4.6.3. Access Control for Blockchain at Application/Browser Level (Metamask)

To access the Ganache Blockchain, Remote Procedural Calls (RPC) are used. RPC is time taking, so to speed up the development process, metamask [59] is used which gives us Ethereum Blockchain access at the browser level. The main advantage of metamask is that developers do not need any type of RPC calls over the internet for performing any test action. To deploy proposed systems in smart cities/homes, an obvious shift is required from Ganache metamask testing Blockchain to the geth Ethereum ledger.

4.6.4. Data Fetching from Smart Contract

Data fetching is performed to present the contract data (name, location, resource name, resource price, resource provider, etc.) at the application level for publishing resources, for the insertion of resources and users. In this work, Web3.js [60] is used for data fetching and insertion. Web3.js is a collection of libraries that allows the user to interact with the local and remote Ethereum using HTTP RPC.

4.7. User Application

To interact and control IoTchain-based secure smart city resources, an application is required. In this work, a hybrid application is developed which can be used for mobiles (Android, iOS, Windows, Blackberry) and computers. This application is developed in Meteor.js [61] framework. To use the proposed application, the user has to perform the following steps:

• Create an Ethereum Blockchain wallet and acquire the public and private keys for wallet authentication.
• Connect wallet to metamask by providing public and private keys. The metamask provides a 14-word memic which can be used for the retrieval of the wallet in case of keys stolen.
• Open the application that asks the user to provide the necessary information as shown in Figure 12. The information provided at the time of startup is used for contract and resources provision.

4.8. Overall Working Flow

The following is the working flow of the proposed system and is shown in Figure 7.

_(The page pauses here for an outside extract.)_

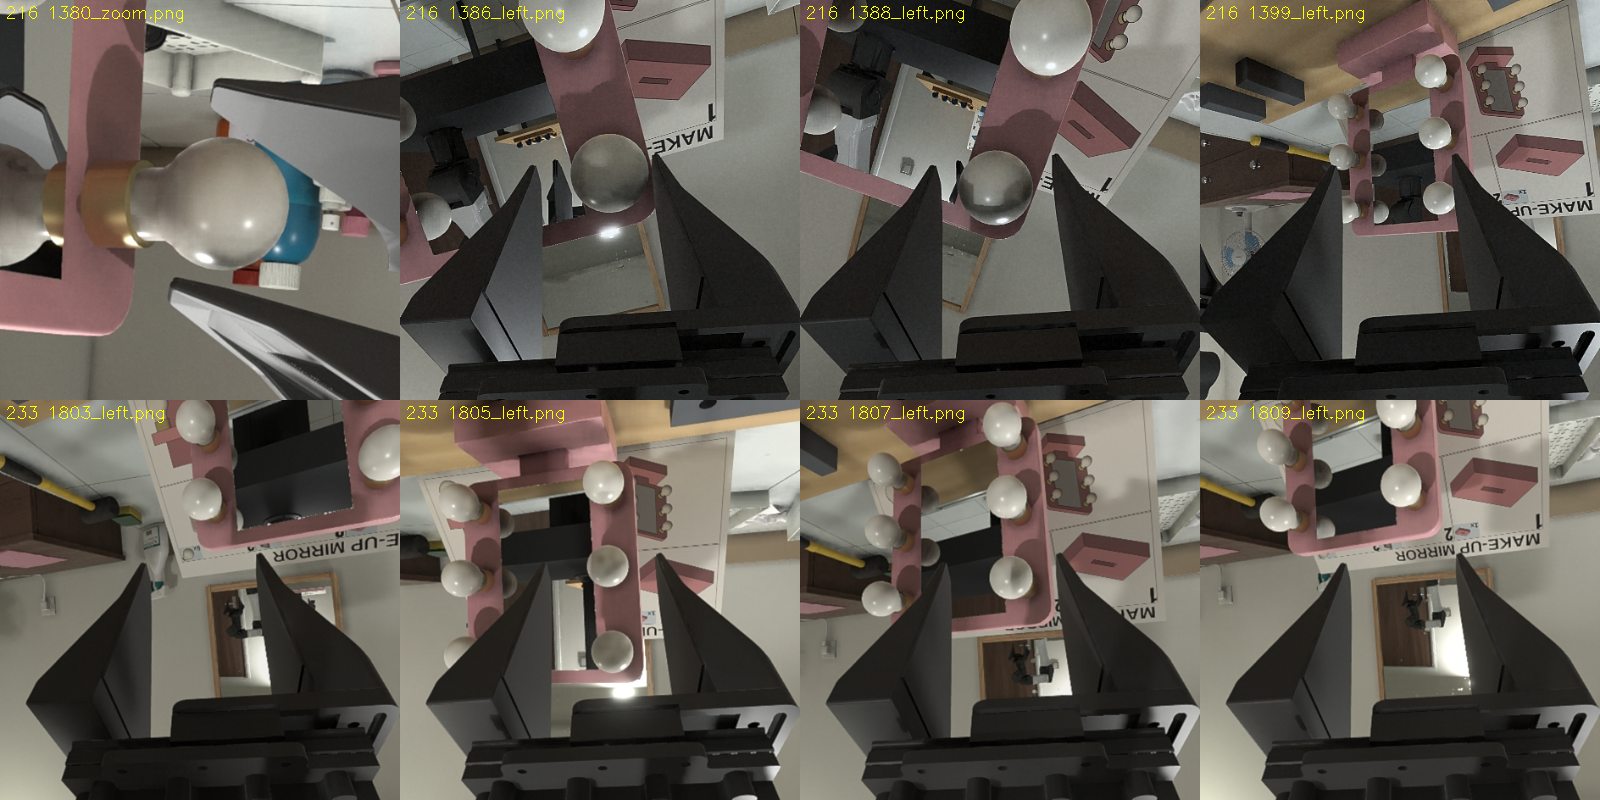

• The resource owner/provider (government institutions) creates a smart contract to publish it to the Blockchain.
• The client that wants to acquire the protected resources sends a transaction to the particular smart contract address. The transaction is broadcast to all the Blockchain network nodes. The process of validation will be started, and miners will take part in it.
• If the client meets certain requirements of the contract, then an access token will be generated. The access token describes the specific access rights (start time, expiry time, location, resource name) for the protected resources.
• After the consensus, when the transaction is confirmed, smart contracts will be executed.
• The contract transaction will be added to the contract and a token will be generated which will be the basic key for further processing.
• The client then requests the key server for the necessary decryption keys to decrypt the resources.
• The key server has a replica of the token. For the access token, the key server queries the internal storage of the responsible smart contract.
• The key server generates a challenge response based on the client address given in the token to prove the authenticity of the client. This challenge can be solved by only the legitimate client that triggered the smart contract.
• The client receives a personal key and takes part in the self-healing group key distribution process after completing the challenge.
• Finally, the encrypted resources can be downloaded by client proxy or resource server. Both of these servers offer RESTful CoAP API which enables GET, POST, and PUT resources using Uniform Resource Identifier (URI).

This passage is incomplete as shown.